愛を待つ桜
「……申し遅れました、一条夏海です。主人は出張で本日は戻りませんが、私でよろしければお話を伺わせていただきます」


夏海の彼女に対する思いは複雑だった。

だが、重ねて『織田さん』と旧姓で呼ばれたことで、夏海の中の、対抗心、嫉妬心が頭をもたげた。

そしてそれは、オフィスでは『一条先生』と呼ぶ聡を『主人』と呼んだことで、周囲の人間にも伝わる。


この智香との裁判沙汰は、聡本人はあれ以上のことを語ろうとしない。
だが聡の母や双葉から、夏海は様々な事情を聞いていた。



元々は、あかねの友人から持ち込まれた縁談で、聡は渋々見合いをしたそうだ。
初めから断わるつもりだったのだろうと、双葉は言っていた。

1度はキッパリ断わったという。ところが後日、「結婚したい」と聡が言い出したとき、再び智香が名乗りを挙げた。


双葉は「婚約者がいながら、なっちゃんと付き合ってたって訳じゃないから。それだけは保証する」と言ってくれて……少なからず、夏海もホッとした。

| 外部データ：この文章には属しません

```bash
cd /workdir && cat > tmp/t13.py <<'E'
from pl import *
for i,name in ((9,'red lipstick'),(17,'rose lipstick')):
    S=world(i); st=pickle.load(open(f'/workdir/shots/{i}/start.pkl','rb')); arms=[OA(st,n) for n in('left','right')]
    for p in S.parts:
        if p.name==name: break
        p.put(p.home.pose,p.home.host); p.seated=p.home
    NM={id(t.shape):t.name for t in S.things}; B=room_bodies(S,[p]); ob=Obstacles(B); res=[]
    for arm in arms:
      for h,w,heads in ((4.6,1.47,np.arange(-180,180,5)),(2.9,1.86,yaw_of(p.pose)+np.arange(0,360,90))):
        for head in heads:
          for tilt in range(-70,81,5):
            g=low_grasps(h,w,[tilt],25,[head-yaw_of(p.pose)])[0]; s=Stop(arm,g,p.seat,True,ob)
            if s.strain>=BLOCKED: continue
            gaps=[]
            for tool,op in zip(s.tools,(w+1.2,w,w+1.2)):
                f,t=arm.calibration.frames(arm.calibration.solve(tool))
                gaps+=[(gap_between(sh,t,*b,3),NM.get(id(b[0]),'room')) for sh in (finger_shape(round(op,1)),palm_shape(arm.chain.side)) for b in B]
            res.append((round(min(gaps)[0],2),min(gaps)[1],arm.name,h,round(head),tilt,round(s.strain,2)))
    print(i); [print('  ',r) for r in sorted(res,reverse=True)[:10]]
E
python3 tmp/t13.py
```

事実上の離婚、正確には未入籍なので婚約破棄になるのだろうが、その間の智香の言動は常軌を逸したものがあった。
執拗に婚姻を迫り、無断で婚姻届を提出しようとした。
そのときは婚姻届不受理を申請していたため、受け付けられなかった。

裁判で慰謝料の額が決まり、結審した後も執拗に聡の周囲に妻と名乗って出没。合鍵まで作り、聡の自宅に侵入したこともあった。

さすがにそこまでされると聡も黙っておられず……。

告訴の準備を始めたとき、智香の両親は彼女を英語留学の名目で、シドニーの知人の元へ預けたという。